MyST will be life changing for everybody using Jupyter for science and science education right now.

[Mike]: Jupyter notebooks let us weave narrative and code together, but not necessarily perfectly. I saw demos where people used code comments and/or markdown to try to explain figures and such. MyST Markdown — which is markdown plus extra features for writing science more easily — improves your ability to embed scientific narrative alongside executable code, even working with a package called Thebe to help notebooks execute from remote servers even if you don’t have python installed locally (a huge win for teachers & students… just send a link to the notebook and it works!). Talks on open-source MyST Markdown were really well received (see Steve’s lightning talk on MyST below).

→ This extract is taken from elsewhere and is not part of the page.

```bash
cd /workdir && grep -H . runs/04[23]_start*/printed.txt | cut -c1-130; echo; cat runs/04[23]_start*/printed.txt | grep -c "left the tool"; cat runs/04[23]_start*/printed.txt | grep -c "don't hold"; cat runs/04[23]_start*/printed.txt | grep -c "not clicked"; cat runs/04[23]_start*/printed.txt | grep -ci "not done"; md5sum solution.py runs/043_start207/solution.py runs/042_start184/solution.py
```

Talks from the Curvenote team at JupyterCon

All the talks at the conference were recorded so watch out for all the great content on a youtube channel soon, but in the meantime here are some fly on the wall recordings of the talk from the Curvenote team at the event. As core contributors to the MyST tools stack and ExecutableBooks project these focussed on the open source tools we’ve been developing there.

MyST Markdown: Using notebooks in scientific publishing workflows

To originally be presented by Rowan, Franklin stepped in to give this overview of the new MyST markdown stack in the opening session of the conference (talk outline).

Thebe - add Jupyter-based interactive computing to modern websites

Thebe’s a headless connector library for Jupyter that is nearing major new milestone, Steve’s talk covered examples, use cases and capabilities of the updated library (talk outline).

Lightning Talk on jupyterlab-myst

Finally, a 2 minute lightning talk on the juptyerlab-myst extension, as the closing lightning talk of the conference 🎉 got everyone excited about the authoring possibilities in Jupyter Lab.